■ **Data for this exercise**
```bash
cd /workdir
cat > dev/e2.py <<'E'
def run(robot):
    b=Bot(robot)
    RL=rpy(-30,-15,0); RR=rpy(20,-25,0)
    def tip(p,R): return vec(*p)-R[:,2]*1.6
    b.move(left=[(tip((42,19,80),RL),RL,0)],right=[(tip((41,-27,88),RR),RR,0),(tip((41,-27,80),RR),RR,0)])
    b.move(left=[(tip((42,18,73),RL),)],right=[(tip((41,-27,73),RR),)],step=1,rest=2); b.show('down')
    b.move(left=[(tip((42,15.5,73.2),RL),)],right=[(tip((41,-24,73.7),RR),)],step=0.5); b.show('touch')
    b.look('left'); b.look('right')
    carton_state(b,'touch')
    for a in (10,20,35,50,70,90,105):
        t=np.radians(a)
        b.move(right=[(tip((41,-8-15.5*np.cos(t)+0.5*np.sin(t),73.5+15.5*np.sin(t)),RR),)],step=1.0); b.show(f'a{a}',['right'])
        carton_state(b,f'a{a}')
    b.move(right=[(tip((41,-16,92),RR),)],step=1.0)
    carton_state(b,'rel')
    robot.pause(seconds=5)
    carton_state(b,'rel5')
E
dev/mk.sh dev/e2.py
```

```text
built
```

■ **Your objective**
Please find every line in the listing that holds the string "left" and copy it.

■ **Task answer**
    b.move(left=[(tip((42,19,80),RL),RL,0)],right=[(tip((41,-27,88),RR),RR,0),(tip((41,-27,80),RR),RR,0)])
    b.move(left=[(tip((42,18,73),RL),)],right=[(tip((41,-27,73),RR),)],step=1,rest=2); b.show('down')
    b.move(left=[(tip((42,15.5,73.2),RL),)],right=[(tip((41,-24,73.7),RR),)],step=0.5); b.show('touch')
    b.look('left'); b.look('right')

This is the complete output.